Nevertheless, they say this study demonstrates that routine immunisation with the bivalent HPV vaccine is highly effective against high grade cervical disease, and they call for reappraisal of screening and referral services to reflect this evidence.

“The findings emphasise the credibility of using high risk HPV infection as an early marker of the effectiveness and success of the vaccine and underpin the recent call for global action on cervical cancer from the World Health Organization,” they conclude.

In a linked editorial, Julia Brotherton, Medical Director at VCS Foundation in Australia, says the findings are “dramatic and document a considerable reduction in high grade cervical disease over time.”

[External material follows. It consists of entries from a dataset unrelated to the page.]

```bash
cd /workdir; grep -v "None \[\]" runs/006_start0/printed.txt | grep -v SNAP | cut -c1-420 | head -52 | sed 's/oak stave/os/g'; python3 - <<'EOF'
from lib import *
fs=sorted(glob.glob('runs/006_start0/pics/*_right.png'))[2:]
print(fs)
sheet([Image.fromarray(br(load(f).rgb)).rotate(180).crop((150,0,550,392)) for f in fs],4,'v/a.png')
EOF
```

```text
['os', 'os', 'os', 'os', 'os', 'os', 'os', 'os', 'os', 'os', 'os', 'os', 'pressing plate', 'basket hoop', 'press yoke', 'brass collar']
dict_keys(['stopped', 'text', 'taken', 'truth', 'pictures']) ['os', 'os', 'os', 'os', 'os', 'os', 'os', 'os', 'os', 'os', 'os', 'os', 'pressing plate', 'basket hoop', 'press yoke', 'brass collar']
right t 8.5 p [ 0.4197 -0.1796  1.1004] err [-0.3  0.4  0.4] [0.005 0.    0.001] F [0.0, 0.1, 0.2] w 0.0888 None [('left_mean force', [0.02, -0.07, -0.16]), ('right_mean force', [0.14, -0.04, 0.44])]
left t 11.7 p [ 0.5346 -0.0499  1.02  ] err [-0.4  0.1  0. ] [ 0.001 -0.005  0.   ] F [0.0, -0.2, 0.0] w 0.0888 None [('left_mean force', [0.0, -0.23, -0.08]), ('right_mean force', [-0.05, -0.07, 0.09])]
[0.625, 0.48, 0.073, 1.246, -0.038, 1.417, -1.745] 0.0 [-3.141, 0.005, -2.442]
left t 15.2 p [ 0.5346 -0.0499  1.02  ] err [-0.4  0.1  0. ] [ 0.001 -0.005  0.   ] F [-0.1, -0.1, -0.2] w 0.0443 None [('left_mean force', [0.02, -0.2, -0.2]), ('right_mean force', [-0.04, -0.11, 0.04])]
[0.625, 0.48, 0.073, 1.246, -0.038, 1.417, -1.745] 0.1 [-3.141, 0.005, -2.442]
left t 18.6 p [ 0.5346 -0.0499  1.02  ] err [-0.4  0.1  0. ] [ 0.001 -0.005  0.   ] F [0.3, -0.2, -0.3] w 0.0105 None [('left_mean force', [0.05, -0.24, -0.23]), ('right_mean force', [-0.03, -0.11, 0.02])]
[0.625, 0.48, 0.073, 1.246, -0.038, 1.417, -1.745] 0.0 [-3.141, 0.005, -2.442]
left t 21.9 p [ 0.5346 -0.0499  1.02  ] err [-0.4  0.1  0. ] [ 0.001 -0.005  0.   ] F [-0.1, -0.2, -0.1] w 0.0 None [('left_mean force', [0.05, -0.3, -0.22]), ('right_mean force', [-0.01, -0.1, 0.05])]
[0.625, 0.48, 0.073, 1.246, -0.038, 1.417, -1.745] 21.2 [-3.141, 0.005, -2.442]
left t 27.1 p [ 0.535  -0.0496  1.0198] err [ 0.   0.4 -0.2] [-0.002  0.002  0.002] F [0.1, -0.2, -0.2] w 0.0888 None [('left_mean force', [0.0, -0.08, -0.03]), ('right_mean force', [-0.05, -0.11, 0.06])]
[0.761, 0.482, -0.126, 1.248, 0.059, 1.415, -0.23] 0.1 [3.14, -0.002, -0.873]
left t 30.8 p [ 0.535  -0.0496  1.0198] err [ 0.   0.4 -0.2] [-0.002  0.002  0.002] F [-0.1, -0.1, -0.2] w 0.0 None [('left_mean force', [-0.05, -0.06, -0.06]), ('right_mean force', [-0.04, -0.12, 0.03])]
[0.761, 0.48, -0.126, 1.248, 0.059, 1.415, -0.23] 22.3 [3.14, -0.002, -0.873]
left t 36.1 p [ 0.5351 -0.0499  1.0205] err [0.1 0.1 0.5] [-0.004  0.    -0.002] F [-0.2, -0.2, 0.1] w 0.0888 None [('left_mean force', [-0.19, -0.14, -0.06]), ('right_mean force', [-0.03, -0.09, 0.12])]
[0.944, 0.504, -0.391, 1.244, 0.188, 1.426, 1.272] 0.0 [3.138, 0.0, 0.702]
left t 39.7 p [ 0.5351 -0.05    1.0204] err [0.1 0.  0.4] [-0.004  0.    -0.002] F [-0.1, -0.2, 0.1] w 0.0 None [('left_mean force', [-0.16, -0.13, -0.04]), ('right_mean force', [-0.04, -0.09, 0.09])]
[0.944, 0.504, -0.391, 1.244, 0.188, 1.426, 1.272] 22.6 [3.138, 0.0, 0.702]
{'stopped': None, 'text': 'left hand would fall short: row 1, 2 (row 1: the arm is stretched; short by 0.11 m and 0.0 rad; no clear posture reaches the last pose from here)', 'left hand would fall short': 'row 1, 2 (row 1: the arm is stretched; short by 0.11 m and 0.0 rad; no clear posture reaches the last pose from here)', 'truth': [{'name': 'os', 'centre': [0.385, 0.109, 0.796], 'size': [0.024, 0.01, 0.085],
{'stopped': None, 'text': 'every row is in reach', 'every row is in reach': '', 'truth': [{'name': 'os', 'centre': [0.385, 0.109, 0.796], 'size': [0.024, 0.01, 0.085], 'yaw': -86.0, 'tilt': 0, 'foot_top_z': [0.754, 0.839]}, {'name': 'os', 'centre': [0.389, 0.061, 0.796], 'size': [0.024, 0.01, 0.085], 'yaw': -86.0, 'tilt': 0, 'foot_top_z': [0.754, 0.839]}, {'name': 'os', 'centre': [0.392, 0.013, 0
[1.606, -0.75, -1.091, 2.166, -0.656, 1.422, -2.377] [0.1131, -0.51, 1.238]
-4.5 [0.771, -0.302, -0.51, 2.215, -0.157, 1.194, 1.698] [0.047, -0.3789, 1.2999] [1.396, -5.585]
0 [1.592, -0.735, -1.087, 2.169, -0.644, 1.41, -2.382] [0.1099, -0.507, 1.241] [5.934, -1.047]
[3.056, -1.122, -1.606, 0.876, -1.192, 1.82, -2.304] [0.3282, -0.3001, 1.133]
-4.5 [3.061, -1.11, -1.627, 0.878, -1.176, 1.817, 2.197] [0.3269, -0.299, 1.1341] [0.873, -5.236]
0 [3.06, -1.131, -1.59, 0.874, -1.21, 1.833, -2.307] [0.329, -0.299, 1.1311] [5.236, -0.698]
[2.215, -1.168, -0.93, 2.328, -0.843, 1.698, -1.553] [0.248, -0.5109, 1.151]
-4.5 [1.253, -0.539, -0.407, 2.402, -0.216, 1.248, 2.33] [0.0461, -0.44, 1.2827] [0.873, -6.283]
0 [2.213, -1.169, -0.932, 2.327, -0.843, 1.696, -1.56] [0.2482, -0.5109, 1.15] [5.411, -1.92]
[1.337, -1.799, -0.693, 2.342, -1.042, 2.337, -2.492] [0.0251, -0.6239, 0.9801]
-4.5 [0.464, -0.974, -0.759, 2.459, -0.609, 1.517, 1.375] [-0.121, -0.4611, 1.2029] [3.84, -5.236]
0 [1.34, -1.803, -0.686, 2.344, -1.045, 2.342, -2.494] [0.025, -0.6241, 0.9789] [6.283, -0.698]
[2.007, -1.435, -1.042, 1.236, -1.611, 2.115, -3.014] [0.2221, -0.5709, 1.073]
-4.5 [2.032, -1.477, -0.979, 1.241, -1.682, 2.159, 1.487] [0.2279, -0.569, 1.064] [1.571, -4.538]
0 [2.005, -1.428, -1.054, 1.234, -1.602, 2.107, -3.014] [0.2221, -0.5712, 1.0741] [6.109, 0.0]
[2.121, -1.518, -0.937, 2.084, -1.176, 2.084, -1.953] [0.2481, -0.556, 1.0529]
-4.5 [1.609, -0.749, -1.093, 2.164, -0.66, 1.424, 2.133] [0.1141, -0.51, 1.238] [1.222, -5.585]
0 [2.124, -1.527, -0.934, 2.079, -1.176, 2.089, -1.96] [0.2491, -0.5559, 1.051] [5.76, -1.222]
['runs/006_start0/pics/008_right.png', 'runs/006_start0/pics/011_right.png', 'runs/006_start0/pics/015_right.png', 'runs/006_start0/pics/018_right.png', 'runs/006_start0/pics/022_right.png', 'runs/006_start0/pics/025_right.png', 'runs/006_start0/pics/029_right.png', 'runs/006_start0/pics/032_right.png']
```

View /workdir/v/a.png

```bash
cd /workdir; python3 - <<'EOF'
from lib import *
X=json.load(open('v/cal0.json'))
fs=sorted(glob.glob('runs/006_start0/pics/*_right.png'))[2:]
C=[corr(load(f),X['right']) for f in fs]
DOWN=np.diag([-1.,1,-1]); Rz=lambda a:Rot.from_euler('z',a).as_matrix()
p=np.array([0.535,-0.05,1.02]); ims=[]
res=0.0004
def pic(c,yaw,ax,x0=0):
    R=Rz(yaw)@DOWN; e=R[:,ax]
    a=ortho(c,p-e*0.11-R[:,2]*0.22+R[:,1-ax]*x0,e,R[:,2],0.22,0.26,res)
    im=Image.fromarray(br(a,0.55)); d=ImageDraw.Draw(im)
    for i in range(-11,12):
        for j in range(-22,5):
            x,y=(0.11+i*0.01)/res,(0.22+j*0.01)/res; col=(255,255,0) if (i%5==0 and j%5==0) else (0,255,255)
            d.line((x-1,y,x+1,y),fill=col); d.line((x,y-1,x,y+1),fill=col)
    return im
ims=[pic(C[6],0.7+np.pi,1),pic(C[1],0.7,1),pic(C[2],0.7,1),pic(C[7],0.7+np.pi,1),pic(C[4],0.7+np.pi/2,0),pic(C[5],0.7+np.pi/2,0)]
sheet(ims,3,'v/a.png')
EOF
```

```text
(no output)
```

We must work towards a world in which all girls and their families are offered, and the majority accept, HPV vaccination, wherever they live,” she writes. “We must also actively develop, resource,  and scale-up more effective, feasible and culturally acceptable strategies for cervical screening, such as self-collection of specimens, if we are ever to effectively reduce the global burden of cervical cancer.”

Professor Maggie Cruickshank from the University of Aberdeen said: “The impact of the vaccine on the number of women offered the vaccine has already been seen in the Women’s Day Clinic in Aberdeen which sees women with abnormal smear tests.

“With fewer women having an abnormal test and fewer women needing treatment, our waiting times have fallen and we have been able to free up staff and clinics for other conditions. 

“It is important that women still attend for cervical screening to reduce their risk even further.”